Authority to Grant and Modify Awards

The power to authorize and grant equity awards, to designate the terms of those awards, and to modify previously-granted awards has been delegated to the Compensation Committee of the Board of Directors.  The Compensation Committee is appointed by the Board and shall act in accordance with the Compensation Committee Charter, which may be found under “Corporate Governance” on the Company’s website:  http://www.journalcommunications.com.

  

  

  

Approval Procedures for Equity Grants to Current Employees and Directors

Compensation Committee Approval.  Grants of equity awards to employees and directors of the Company, including those executive officers who are “Section 16” officers, as determined under Section 16 of the Securities Exchange Act of 1934, as amended, or “covered employees” for purposes of Internal Revenue Code Section 162(m), must be approved by the Compensation Committee.

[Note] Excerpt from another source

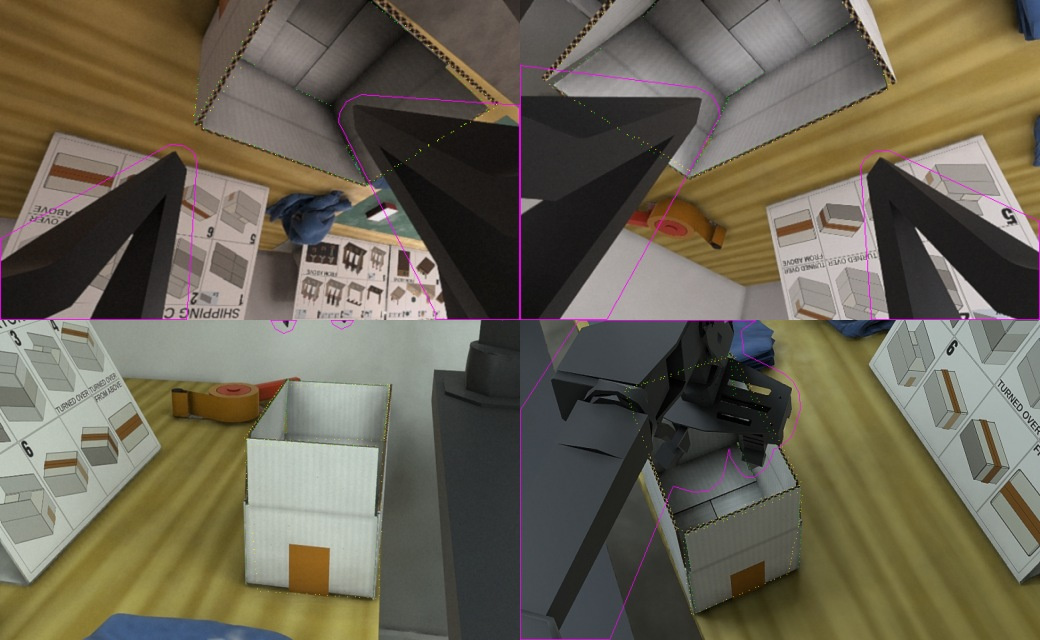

Method and Documentation of Approval.  The Compensation Committee may approve the grant or modification of equity awards by majority vote at a meeting duly convened and held at which a quorum is present, in accordance with Wisconsin law.  Alternatively, the Compensation Committee may take such action by unanimous written consent in accordance with Wisconsin law; however, any grant or modification authorized by unanimous written consent shall not be deemed to be approved, and the grant or modification shall not be given effect, until the Legal Department of the Company has received the last required signature on any such unanimous written consent.  The date of receipt of signatures on written consents shall be evidenced by a copy of the transmission email if sent electronically, a date stamp on the consent if delivered by hand or sent by standard or overnight mail, or by the date stamp in the fax header if transmitted by facsimile.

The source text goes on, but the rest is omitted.